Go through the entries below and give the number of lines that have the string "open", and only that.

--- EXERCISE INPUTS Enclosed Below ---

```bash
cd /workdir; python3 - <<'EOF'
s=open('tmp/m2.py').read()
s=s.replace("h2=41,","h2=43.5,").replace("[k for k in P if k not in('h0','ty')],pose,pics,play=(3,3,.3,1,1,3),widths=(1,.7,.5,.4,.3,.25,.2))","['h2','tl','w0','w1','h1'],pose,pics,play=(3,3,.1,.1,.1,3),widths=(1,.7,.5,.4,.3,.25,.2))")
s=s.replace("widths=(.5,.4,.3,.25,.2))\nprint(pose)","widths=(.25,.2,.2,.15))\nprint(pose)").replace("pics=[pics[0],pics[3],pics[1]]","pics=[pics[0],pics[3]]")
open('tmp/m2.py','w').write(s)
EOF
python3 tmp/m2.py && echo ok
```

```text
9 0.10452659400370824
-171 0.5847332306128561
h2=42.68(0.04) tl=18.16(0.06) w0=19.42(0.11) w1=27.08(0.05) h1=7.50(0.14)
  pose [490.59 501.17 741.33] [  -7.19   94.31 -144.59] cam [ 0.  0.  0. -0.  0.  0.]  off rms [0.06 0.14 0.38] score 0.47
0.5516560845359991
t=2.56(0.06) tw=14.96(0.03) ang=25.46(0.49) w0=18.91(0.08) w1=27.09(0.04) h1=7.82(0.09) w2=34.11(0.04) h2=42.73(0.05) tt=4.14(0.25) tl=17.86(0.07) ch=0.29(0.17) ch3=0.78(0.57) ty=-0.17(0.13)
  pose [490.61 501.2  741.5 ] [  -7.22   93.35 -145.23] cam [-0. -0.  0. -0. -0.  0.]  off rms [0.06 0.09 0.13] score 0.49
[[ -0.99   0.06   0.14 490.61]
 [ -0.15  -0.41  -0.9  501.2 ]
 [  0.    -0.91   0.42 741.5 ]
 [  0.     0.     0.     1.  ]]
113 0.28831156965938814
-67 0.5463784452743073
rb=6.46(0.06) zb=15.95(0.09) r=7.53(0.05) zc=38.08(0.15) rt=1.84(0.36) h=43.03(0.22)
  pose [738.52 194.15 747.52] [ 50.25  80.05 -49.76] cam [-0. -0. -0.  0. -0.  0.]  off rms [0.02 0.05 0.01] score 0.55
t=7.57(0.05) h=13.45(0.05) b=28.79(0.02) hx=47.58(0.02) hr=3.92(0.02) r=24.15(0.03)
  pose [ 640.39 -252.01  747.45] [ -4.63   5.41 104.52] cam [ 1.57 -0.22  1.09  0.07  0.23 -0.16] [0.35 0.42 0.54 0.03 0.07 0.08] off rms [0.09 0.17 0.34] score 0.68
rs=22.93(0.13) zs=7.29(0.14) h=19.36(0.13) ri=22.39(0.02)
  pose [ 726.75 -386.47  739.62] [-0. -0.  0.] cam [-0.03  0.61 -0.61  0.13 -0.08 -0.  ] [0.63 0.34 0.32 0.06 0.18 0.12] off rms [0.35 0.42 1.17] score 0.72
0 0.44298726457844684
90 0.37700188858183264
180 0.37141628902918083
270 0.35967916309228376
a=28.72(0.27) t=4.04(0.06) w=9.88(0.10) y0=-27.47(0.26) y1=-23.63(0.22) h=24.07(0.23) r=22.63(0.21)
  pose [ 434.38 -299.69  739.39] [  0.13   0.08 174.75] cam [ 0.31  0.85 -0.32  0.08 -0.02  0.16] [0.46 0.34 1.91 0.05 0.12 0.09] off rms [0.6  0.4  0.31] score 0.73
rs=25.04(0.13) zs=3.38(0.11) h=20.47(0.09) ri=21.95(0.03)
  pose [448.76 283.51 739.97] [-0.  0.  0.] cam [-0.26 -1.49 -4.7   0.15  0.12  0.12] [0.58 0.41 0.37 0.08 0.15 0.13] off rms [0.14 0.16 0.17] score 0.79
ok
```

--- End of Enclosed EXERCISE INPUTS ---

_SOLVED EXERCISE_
2